Silly me. I was hunting for a particular book.


PHOTO:KCS

Walking from Angel's Flight to The Last Bookstore felt safe. Traffic was muffled by the old buildings of Los Angeles that speak of a different period with gargoyles and columns, what might be called substance. These old girls have withstood earthquakes, sig alerts, heat waves, high winds, low lives and acid smog. We passed through a cloud of sour air near a small plaza, perhaps a reminder of where we were or who we are. We were inside the axis of our nation's second largest city amid a core of quietude, similar to the eye of a hurricane, insulated from the greater tumult that surrounded us.

The Last Bookstore sits on the corner of Spring and Fifth streets occupying a 100-year-old building that was once a bank. It's the brainchild of Josh Spencer who started selling used books in a downtown loft in 2005. The store encompasses 22,000 sq. ft. that includes two floors and the bank's original vault. Here you will find, according to its website, "a record store, a comic book store, five art studios, an epic yarn shop, a famous book tunnel, a mammoth head and unexpected nooks of funkiness."

To enter you must pass through a security check that reminded me of an experience at LAX. I get it. Many visitors enter in a constant flow. At least we didn't need a QR code.

The overall funkiness is, Spencer admits, designed to capture the Instagram crowd who are wont to shoot "reels" of the quirky nooks and set ups. This provides instant free advertising, which seems to be working. Several movies have taken advantage of the location including Gone Girl (2014) and the Netflix series, Crime Scene: The Vanishing of the Cecil Hotel (2021).

I wish we would have had more time to explore. The afternoon was moving toward sundown and I didn't want to drive the freeways back to Manhattan Beach in the dark. I found the fiction department and began madly searching authors under the letter "F." Surely The Last Bookstore in Los Angeles would have at least one copy of Ask the Dust by John Fante. Surely they would have sought and shelved this classic novel of old Los Angeles; the "greatest novel ever written about Los Angeles."

I couldn't find a single book by Fante or his son, Dan Fante. Although I would caution anyone against reading the son's morbidly revolting novel, Point Doom (2013), set in Malibu. Take my word. Unless you have a taste for the macabre. He must have had a grudge against one of the town's filmmakers, or wrote the book as a pejorative metaphor of the industry itself and the way it treats people. Or perhaps the way we treat each other.

Fante the Father was a prodigious writer and earned his bread and butter penning screenplays. In 2010, a small cadre of literary activists were successful in getting the city of Los Angeles to designate the downtown corner of Fifth and Grand streets as "John Fante Square." The LA Times described him as "a chronicler of downtown, its unloved and overlooked residents, its dirty sidewalks and cheap bars."

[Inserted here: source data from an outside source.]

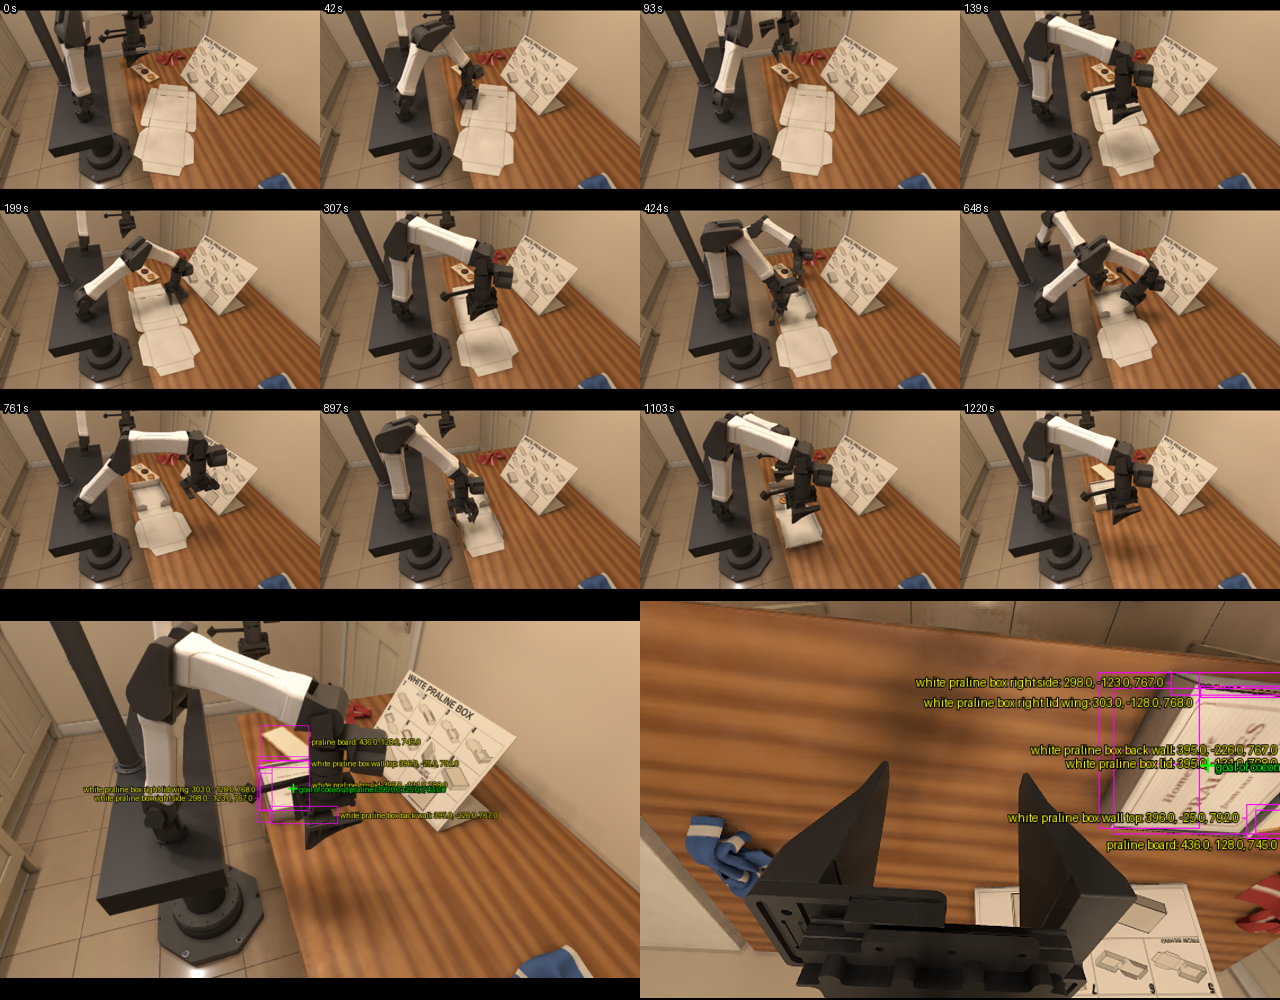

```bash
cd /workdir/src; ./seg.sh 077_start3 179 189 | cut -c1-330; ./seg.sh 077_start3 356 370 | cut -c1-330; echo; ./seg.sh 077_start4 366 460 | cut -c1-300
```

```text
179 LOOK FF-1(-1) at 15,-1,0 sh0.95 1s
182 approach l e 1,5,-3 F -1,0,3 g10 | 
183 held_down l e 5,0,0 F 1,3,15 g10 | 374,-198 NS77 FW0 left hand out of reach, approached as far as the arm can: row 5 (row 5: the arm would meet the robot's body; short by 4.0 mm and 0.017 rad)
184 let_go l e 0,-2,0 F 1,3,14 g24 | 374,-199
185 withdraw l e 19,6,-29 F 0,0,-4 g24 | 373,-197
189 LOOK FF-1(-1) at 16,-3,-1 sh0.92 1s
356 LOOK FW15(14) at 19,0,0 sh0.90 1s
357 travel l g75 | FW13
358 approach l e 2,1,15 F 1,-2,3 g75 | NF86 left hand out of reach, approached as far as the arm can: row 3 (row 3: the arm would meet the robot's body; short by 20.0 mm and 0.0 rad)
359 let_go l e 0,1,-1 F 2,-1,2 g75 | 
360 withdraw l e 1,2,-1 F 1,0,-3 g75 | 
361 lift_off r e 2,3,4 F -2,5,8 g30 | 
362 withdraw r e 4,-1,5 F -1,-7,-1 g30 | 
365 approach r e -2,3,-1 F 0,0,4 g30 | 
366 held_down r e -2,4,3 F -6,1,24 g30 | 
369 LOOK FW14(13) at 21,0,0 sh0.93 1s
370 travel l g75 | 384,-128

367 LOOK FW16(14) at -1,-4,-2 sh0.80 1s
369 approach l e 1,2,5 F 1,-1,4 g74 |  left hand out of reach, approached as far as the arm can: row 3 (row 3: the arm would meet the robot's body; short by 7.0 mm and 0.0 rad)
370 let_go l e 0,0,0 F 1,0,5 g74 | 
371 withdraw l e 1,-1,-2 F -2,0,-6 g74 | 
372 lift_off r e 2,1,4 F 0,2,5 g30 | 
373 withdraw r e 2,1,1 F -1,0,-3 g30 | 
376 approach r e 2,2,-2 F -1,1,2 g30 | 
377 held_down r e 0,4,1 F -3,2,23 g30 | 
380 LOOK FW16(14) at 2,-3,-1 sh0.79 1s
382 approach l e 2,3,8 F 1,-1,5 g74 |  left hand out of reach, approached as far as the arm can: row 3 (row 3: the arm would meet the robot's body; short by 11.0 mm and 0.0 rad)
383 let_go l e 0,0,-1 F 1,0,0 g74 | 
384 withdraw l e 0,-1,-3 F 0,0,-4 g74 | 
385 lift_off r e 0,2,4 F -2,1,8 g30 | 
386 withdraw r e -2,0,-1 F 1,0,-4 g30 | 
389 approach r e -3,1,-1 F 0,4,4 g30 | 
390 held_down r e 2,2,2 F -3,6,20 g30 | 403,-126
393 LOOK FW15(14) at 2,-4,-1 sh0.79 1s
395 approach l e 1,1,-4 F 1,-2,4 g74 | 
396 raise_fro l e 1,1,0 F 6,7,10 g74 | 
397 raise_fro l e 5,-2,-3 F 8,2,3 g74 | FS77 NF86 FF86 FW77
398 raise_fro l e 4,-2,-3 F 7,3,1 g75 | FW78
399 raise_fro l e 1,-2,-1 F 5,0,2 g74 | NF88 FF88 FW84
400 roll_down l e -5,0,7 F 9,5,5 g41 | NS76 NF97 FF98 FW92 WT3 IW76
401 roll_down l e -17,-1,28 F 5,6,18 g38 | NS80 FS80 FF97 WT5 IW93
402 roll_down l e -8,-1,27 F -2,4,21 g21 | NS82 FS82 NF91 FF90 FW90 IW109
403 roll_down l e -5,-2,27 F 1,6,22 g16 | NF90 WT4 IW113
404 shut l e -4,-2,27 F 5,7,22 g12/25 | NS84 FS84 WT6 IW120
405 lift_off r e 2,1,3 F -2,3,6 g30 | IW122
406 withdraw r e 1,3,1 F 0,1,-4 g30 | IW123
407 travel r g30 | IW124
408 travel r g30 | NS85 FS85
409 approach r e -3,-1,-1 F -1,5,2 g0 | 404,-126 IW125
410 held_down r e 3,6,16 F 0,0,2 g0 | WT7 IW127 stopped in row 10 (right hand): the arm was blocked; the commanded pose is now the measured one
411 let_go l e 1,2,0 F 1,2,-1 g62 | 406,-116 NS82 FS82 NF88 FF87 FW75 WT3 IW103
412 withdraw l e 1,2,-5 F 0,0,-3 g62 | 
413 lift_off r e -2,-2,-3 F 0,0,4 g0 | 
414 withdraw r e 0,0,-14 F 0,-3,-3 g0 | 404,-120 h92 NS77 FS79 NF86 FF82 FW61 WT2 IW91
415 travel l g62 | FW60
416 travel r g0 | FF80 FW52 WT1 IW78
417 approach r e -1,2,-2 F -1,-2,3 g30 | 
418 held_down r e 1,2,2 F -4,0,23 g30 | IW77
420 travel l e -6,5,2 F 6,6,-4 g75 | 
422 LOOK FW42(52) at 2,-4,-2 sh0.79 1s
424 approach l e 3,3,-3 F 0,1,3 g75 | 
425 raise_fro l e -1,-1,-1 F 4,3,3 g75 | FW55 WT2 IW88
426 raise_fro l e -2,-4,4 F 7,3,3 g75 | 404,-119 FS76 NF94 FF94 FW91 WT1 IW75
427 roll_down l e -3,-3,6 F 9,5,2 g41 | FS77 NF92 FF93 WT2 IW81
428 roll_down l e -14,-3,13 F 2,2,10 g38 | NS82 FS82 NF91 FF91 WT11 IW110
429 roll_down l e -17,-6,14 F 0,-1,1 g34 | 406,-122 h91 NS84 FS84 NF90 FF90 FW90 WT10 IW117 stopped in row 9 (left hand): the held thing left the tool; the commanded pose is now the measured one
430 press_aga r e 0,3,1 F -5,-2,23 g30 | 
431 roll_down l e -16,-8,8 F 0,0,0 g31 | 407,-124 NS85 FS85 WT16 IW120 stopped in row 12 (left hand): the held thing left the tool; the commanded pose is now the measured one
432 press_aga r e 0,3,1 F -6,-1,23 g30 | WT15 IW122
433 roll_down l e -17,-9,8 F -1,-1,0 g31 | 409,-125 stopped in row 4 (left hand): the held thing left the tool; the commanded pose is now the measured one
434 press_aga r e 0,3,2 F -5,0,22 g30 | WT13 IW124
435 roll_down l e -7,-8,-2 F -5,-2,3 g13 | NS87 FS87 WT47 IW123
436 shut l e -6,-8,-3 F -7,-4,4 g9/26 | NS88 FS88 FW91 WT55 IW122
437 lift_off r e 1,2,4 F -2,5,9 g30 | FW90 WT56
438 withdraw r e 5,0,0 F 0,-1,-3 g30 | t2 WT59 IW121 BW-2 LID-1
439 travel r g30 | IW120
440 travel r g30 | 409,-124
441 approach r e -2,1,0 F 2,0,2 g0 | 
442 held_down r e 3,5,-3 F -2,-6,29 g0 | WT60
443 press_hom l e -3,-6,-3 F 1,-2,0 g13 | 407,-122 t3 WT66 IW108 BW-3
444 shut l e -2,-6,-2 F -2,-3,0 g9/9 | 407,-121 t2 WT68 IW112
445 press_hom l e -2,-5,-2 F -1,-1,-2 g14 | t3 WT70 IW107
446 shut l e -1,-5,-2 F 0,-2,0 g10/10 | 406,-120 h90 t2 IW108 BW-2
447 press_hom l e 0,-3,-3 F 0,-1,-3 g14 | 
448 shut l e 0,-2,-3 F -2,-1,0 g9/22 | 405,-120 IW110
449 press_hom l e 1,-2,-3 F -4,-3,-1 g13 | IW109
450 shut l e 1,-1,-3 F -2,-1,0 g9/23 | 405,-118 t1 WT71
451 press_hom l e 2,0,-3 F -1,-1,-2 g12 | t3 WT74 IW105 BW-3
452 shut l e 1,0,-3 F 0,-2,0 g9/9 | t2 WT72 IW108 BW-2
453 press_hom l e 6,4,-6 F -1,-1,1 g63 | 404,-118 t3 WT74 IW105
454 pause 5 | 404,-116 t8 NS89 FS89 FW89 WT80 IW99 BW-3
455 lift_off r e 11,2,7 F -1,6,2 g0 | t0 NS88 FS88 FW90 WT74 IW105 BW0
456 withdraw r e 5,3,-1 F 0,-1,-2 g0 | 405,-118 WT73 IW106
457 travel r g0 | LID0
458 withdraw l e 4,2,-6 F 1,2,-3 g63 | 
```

The only physical reminder that he existed is a solitary, barely noticed sign on a street post.

Photo by unknown photographer of sign on corner of Fifth and Grand streets identifying John Fante Square. Probably taken from inside a moving car with the window closed blurring the letters.

We exited The Last Bookstore, walked back to Angel's Flight and rode uphill to the plaza station and found our car in the covered lot. Our parking tab was I'm sure more than six months rent for a room on Bunker Hill in 1940. It had been a swell afternoon in old downtown LA starting with a beef dip sandwich at Philippe's.

Old map of Los Angeles area with downtown colored in.

Epilogue:

This trip to Los Angeles took place a week or more before the horrific wildfires that blazed through Pacific Palisades and Altadena and other pockets of LA spurred by Santa Ana winds of up to 100-mph. I wrote my first installment of this story before the fires. 

We left town on PCH through Malibu past the familiar beach houses between the road and the ocean; many now reduced to ash. Our daughter Vanessa and her family live on the inland side of nearby Topanga Canyon. She said the winds were terrifying, the devastation “incomprehensible.” 

Thankfully, they are safe but ready to evacuate in case.

Nearly 200 novels have been written about the natural risks of living in Los Angeles and end-of-world scenarios there, according to the LA Times. Now there will be more. Wildfires and earthquakes are expected. The fires when I was growing up sparked in September. They were mostly confined to the dry-scrub undeveloped hills. Today the fires are year-round and reach buildings where people live. 

Good luck, Los Angeles. Good luck to all.

"All that was good in me thrilled in my heart at that moment, all that I hoped for in the profound, obscure meaning of my existence. Here was the endlessly mute placidity of nature, indifferent to the great city; here was the desert beneath these streets, around these streets, waiting for the city to die, to cover it with timeless sand once more."  from Ask the Dust by John Fante

























 

Sunday, January 12, 2025

Ask the Dust/2, a Reckoning

I took the steps down Angel's Flight to Hill Street: a hundred forty steps, with tight fists, frightened of no man, but scared of the Third Street Tunnel, scared to walk through it -- claustrophobia. -- Arturo Bandini, from Ask the Dust by John Fante, ©1939.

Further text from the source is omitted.